The ejection handle on a Martin-Baker seat is painted in diagonal yellow and black stripes for exactly the reason you would assume: because when you need it, you need to find it without thinking. I know this because I spent an unreasonable amount of time looking at one during a static display at Fairford, maybe four years ago, crouched beside a two-seat fast jet with my face close enough to the cockpit rail to feel the residual warmth coming off the canopy. There was a pilot standing nearby answering questions from a small group, and I heard him describe the ejection envelope with the kind of calm specificity that you develop when you have memorised something thoroughly enough that it has stopped being frightening. Minimum altitude. Minimum airspeed. The window in which the seat will work and the window in which it will not. He was matter-of-fact about it. The honesty was, in its way, more unsettling than drama would have been.
I have been thinking about that conversation since the details of what happened over Idaho began to emerge.
The broad facts, as they exist in the public record, are these: four people survived an incident involving EA-18G Growlers because ejection seats functioned as they were designed to function, in conditions and at speeds where the margin between outcome and catastrophe is measured not in seconds but in fractions of seconds. The specific sequence of events that led to the ejections is the subject of the investigation whose findings have been, as I noted when writing about this previously, released with less specificity than the severity of the incident would seem to warrant. But the ejection seats worked. Four people are alive who might not be.
That fact deserves to be looked at clearly, from a couple of different directions, because the instinct to treat it as simply a good news story is understandable but incomplete.
The first thing to understand about a modern ejection seat doing what these seats did is that it represents the endpoint of an engineering lineage that is, in significant part, British. Martin-Baker, based in Buckinghamshire, has been producing ejection seats since the late 1940s and the counter on their website, the one tracking confirmed lives saved, has been climbing past seven thousand for some time. The physics of the problem have not changed since James Martin was working through it in the postwar years: you need to get a human body clear of a stricken aircraft quickly enough to allow a parachute to deploy, in conditions that may include high speed, low altitude, inverted attitude, and a cockpit that is no longer where it was designed to be. The engineering solution to that problem is one of the more remarkable things the British aerospace industry has produced, and it tends to get discussed publicly only when it has just saved someone’s life, which means it tends to get discussed in the compressed emotional register of a rescue story rather than the considered register that its actual complexity would justify.
The second thing, and this is where I want to slow down for a moment, is what it means that four people needed those seats to work.

I want to be careful here. I am not suggesting that the people in those aircraft did anything wrong, or that the incident was the result of negligence in any form that the public record currently supports. What I am suggesting is that the ejection seat story and the incident investigation story are not separate stories. They are the same story told from different angles, and the angle that tends to receive the more enthusiastic coverage is the one about survival and engineering, while the angle about what sequence of decisions and conditions produced the emergency in the first place continues to be processed behind the comfortable screen of an ongoing investigation.

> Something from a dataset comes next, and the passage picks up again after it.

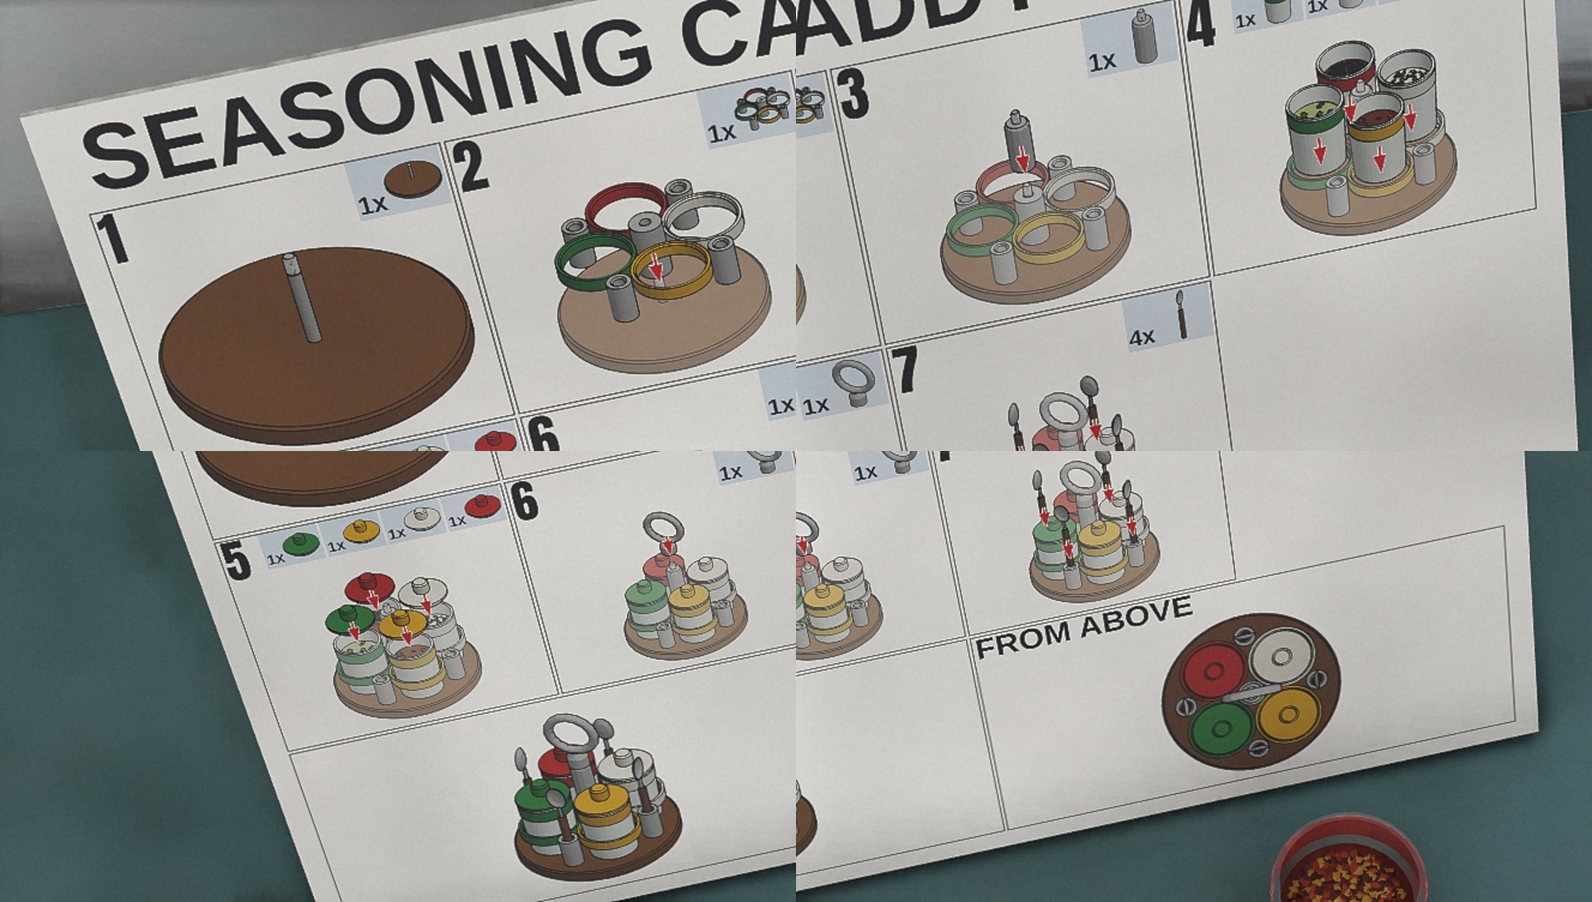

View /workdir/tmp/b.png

I have watched enough airshow incidents unfold from a distance to know that the pattern of information release is fairly consistent. The immediate aftermath produces acknowledgement and condolence where applicable. The intermediate period produces references to the investigation and requests for patience. The conclusion of the investigation produces either a report of genuine substance or a summary that attributes the incident to a category of cause without providing the specific analysis that would allow the public to understand what, if anything, has been learned. The Growler situation is currently in the intermediate period, and the second grounding and clearance suggests that the intermediate period has been more complicated than initially presented.
What I know from years of standing beside aircraft at events like this one, from Fairford down to grass strip fly-ins where the crowd is small enough that you can have an actual conversation with the people who flew in, is that the machinery involved in military fast jet display flying operates at tolerances that leave very little room for anything to be even slightly wrong. A Spitfire at Redhill has a particular kind of presence when it is close, close enough to see the panel lines and the exhaust staining and the way the propeller disc catches the light, and it is almost impossibly easy to watch it and think about the flying and not think about the engineering underneath the flying. The ejection seat in an aircraft like the Growler is the engineering underneath the engineering. It is what you have when everything else has reached its limit.
Four people are alive because that system worked exactly as it was designed to. The people who designed it deserve acknowledgement. So does the question of why it was needed.
Those two things are not in competition. They are both part of the same honest account.